De acordo com o acórdão do TJ-MG, a igreja teria utilizado coação moral irresistível para obter doações, uma vez que a pressão exercida sobre os fiéis poderia prejudicar sua capacidade de decisão. O tribunal estipulou, como resultado, a devolução de R$ 229,1 mil em doações, além de R$ 12 mil a título de danos morais.
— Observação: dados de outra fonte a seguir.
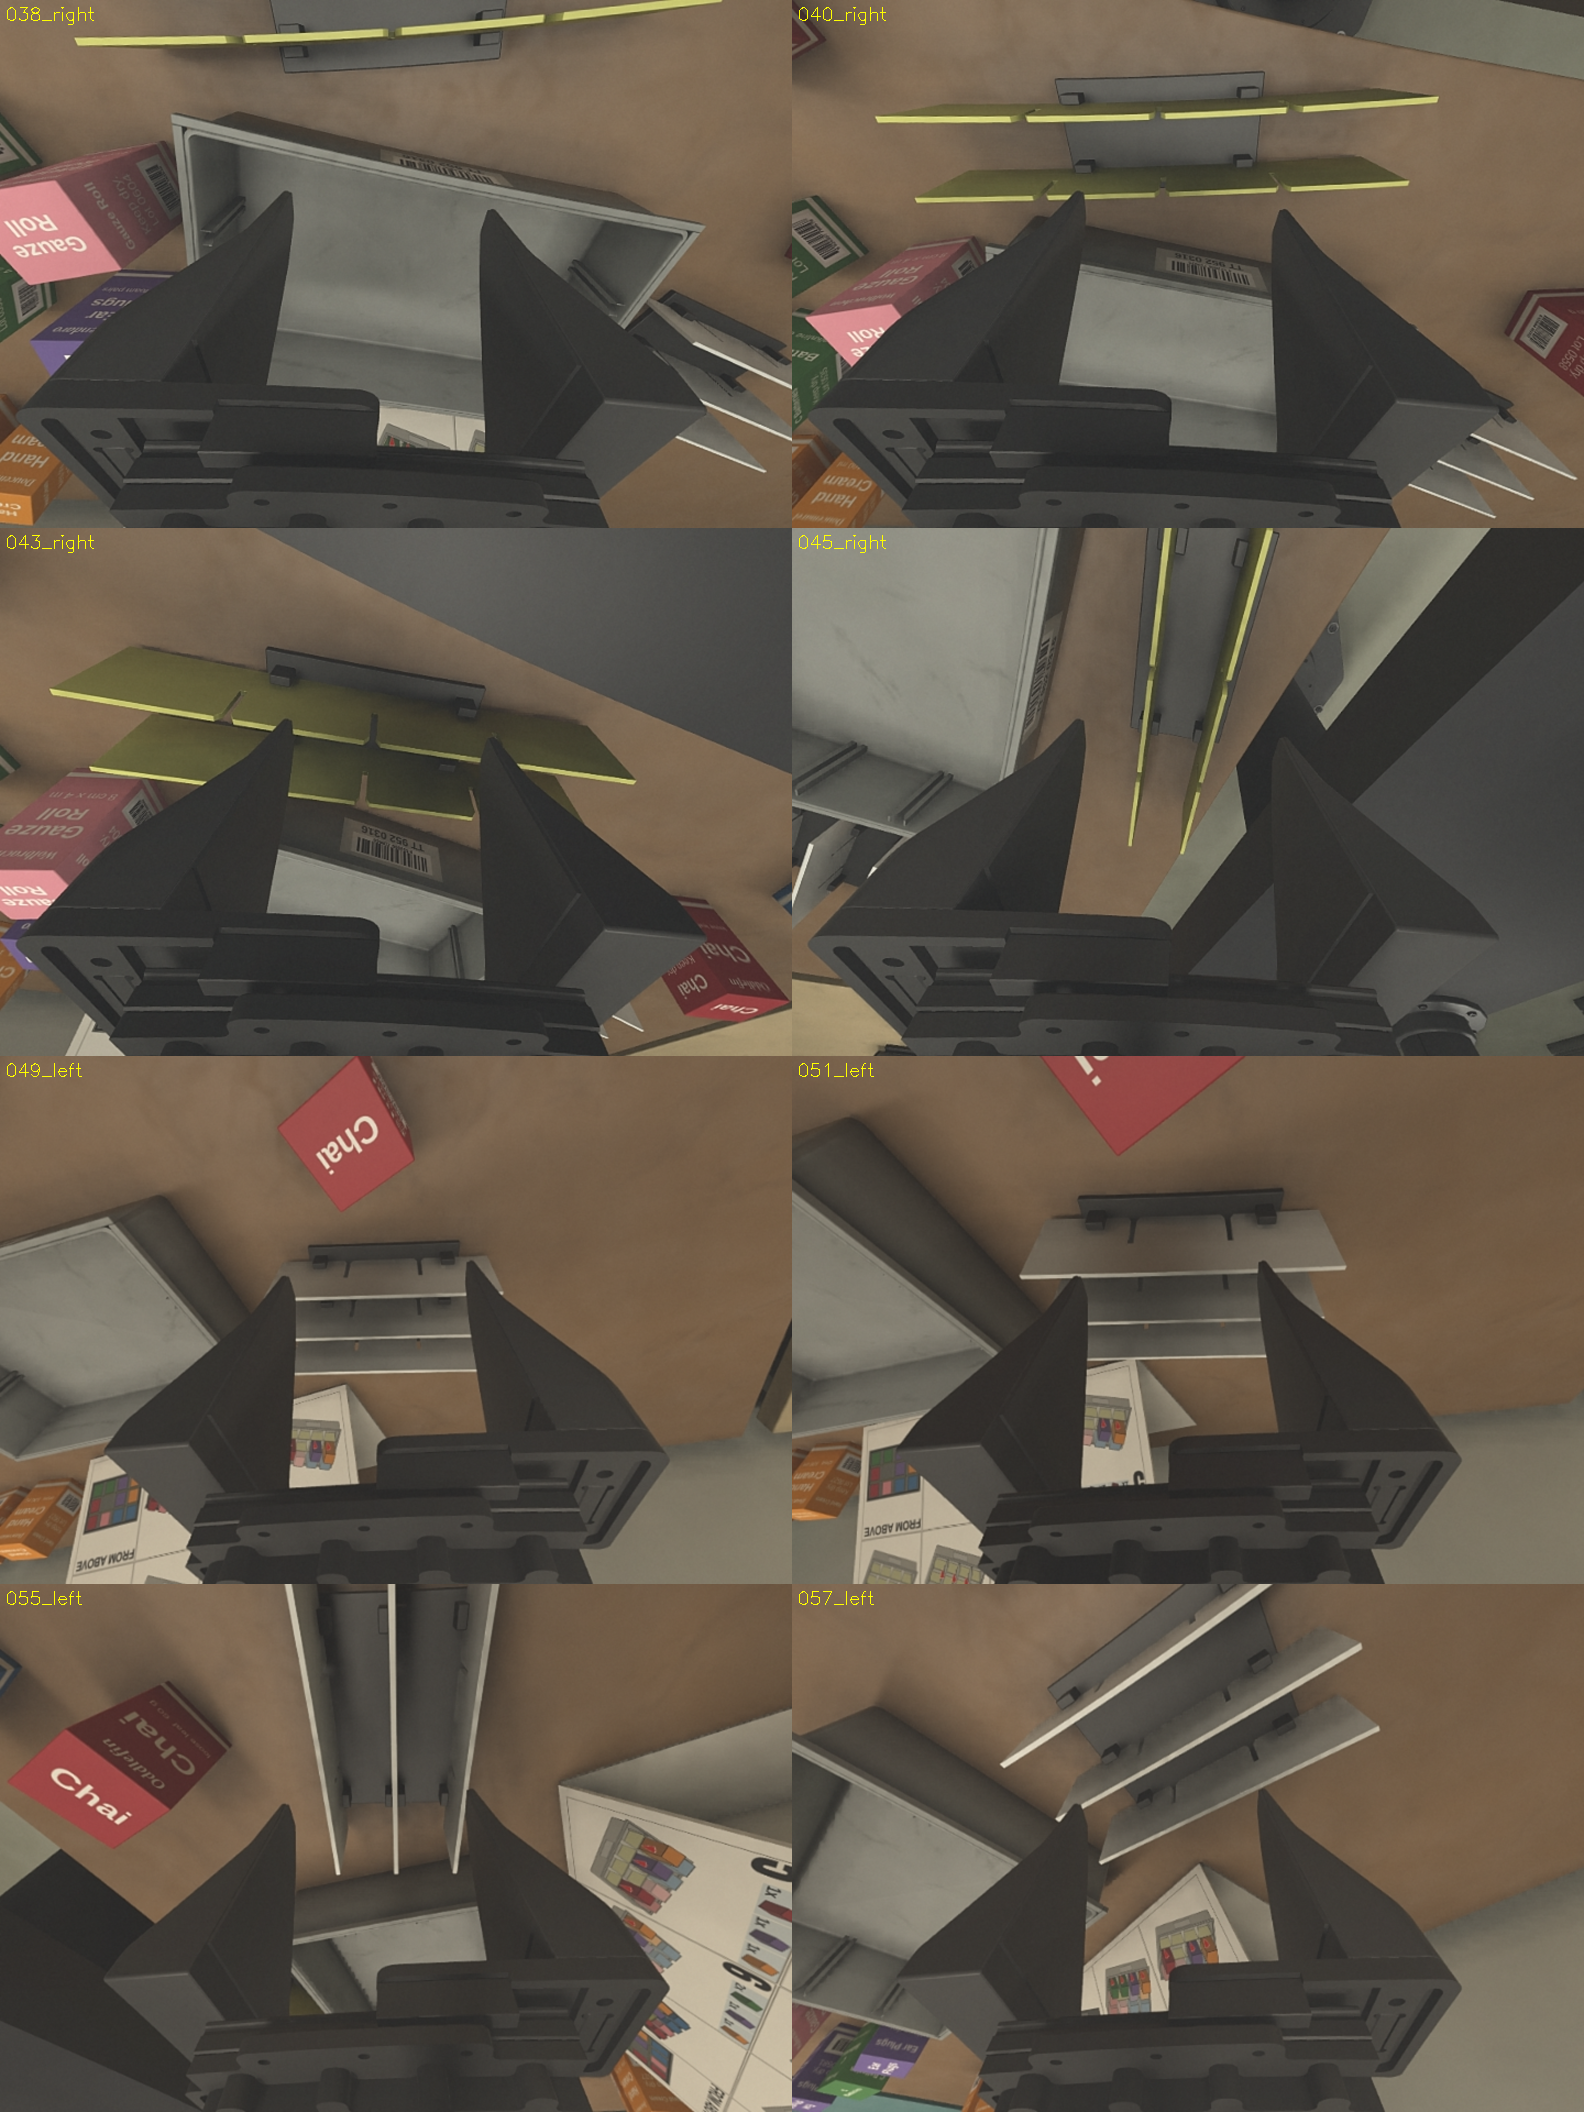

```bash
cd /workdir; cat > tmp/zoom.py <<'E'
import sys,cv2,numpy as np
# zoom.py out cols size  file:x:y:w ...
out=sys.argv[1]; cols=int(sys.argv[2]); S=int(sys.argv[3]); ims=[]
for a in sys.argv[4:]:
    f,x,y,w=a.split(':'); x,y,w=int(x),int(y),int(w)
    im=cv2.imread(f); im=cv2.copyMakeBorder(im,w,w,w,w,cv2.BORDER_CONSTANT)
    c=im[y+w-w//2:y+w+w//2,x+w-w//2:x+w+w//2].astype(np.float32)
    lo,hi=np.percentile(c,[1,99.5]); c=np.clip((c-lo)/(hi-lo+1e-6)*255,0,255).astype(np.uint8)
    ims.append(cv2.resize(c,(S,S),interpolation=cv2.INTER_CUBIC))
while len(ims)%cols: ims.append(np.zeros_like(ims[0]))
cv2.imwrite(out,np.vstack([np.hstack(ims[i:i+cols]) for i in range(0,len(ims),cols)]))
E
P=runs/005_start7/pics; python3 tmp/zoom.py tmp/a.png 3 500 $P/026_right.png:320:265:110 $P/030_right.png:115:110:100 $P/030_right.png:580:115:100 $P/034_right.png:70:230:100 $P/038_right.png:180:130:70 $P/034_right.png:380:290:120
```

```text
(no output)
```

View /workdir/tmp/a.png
"O autor não tinha condições de exercer seu livre arbítrio devido à coação moral praticada pela ré", trecho destacado do acórdão.

Contexto Adicional

No agravo que a IURD apresentou ao STF, a igreja argumenta que o TJ-MG desconsiderou a natureza jurídica das doações, classificando erradamente a pregação religiosa como coação. Contudo, o STF manteve entendimento de que essa revisão exigiria nova análise de provas.

Casos Anteriores

Além deste caso, o Supremo também rejeitou uma apelação da IURD em relação a outra decisão que a obrigava a devolver doações e bens a uma fiel, que recebeu uma reparação de R$ 50 mil. Esta última sentença considerou que a igreja se aproveitou de momentos de vulnerabilidade da doadora, causando danos à sua dignidade e bem-estar psicológico.

O relator do caso no TJ-SP, Natan Zelinschi de Arruda, afirmou que as oferendas estavam ligadas à prática de coação psicológica, enfatizando a responsabilidade da IURD nas condições adversas enfrentadas pela fiel.